Extract a column from a data.table as a vector, by position

Question

How do I extract a column from a data.table as a vector by its position? Below are some code snippets I have tried:

DT<-data.table(x=c(1,2),y=c(3,4),z=c(5,6)) DT #   x y z #1: 1 3 5 #2: 2 4 6 

I want to get this output using column position

DT$y  #[1] 3 4 is.vector(DT$y) #[1] TRUE 

Other way to get this output using column position

DT[,y]  #[1] 3 4 is.vector(DT[,y]) #[1] TRUE 

This doesn't give a vector

DT[,2,with=FALSE] #   y #1: 3 #2: 4 is.vector(DT[,2,with=FALSE]) #[1] FALSE 

Those two doesn't work:

DT$noquote(names(DT)[2]) # Doesn't work #Error: attempt to apply non-function  DT[,noquote(names(DT)[2])] # Doesn't work #[1] y 

And this doesn't give a vector:

DT[,noquote(names(DT)[2]),with=FALSE] # Not a vector #   y #1: 3 #2: 4 is.vector(DT[,noquote(names(DT)[2]),with=FALSE]) #[1] FALSE 

Answer 1

A data.table inherits from class data.frame.
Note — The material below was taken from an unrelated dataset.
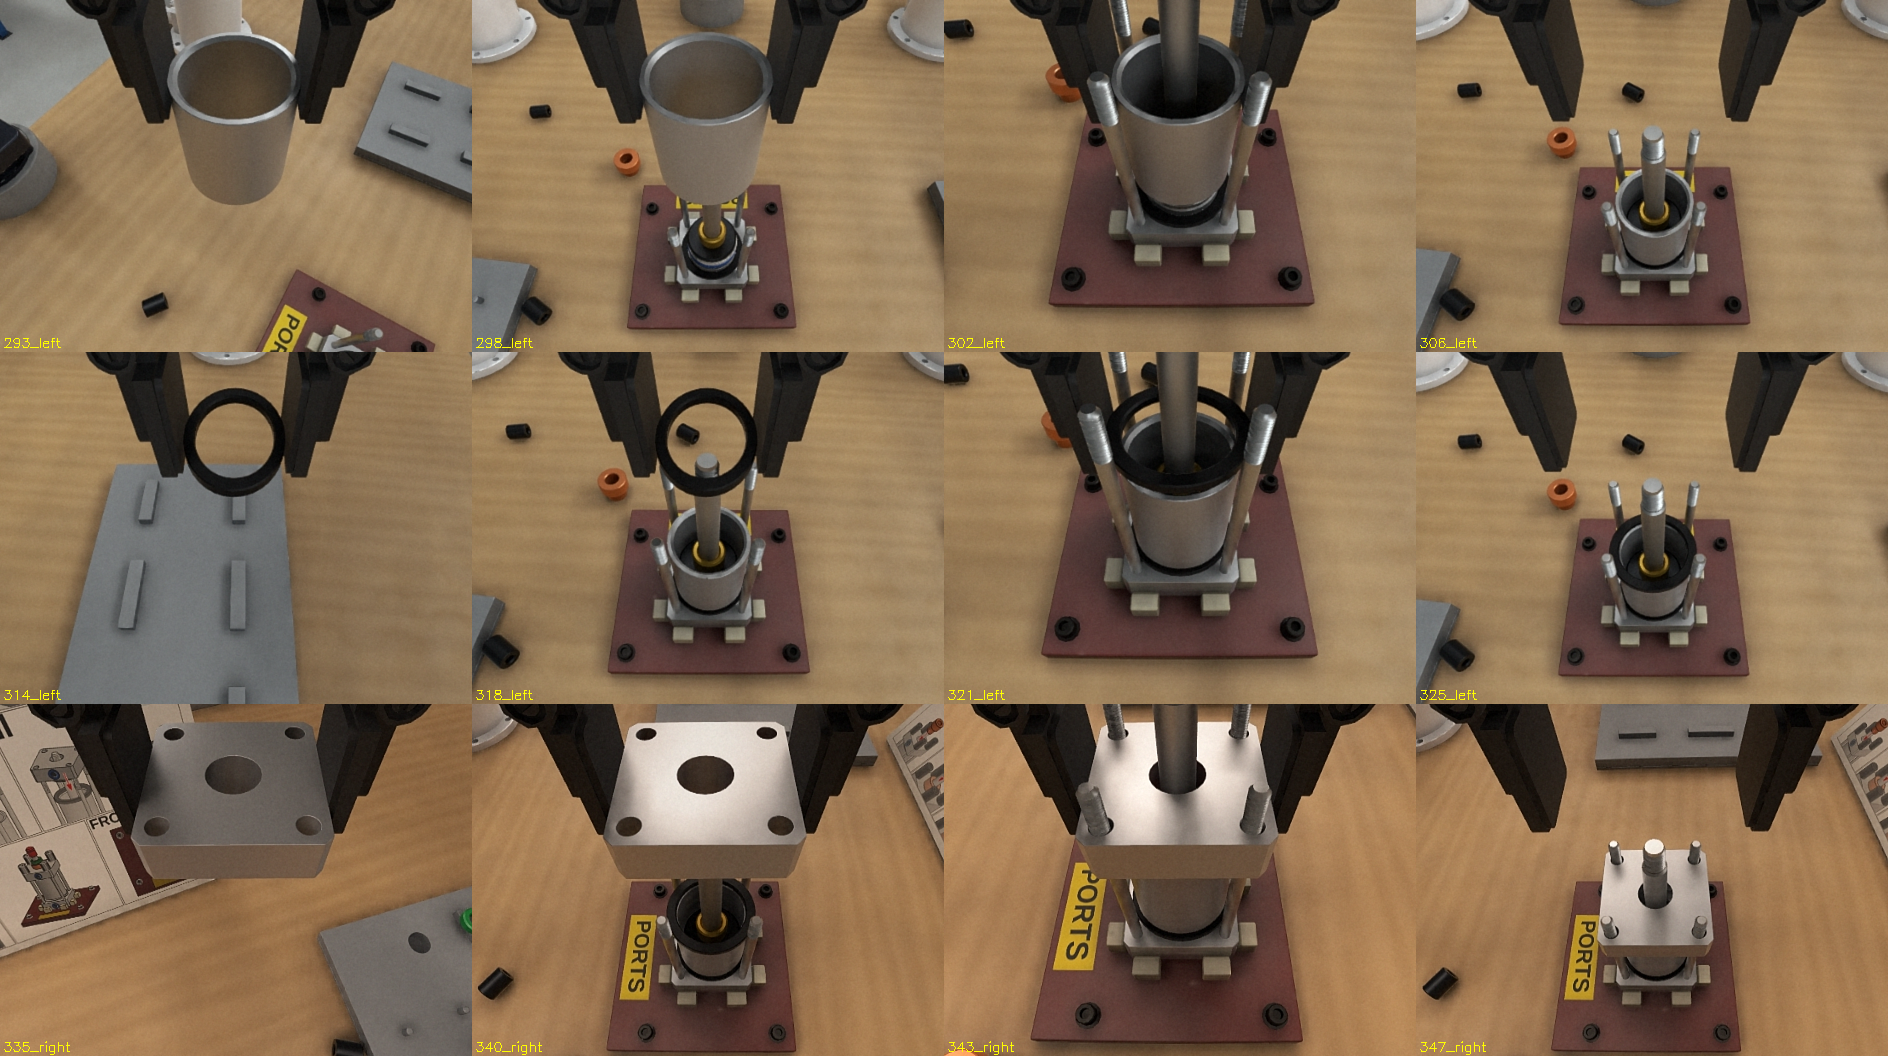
Therefore it is a list (of column vectors) internally and can be treated as such.

is.list(DT) #[1] TRUE 

Fortunately, list subsetting, i.e. [[, is very fast and, in contrast to [, package data.table doesn't define a method for it. Thus, you can simply use [[ to extract by an index:

DT[[2]] #[1] 3 4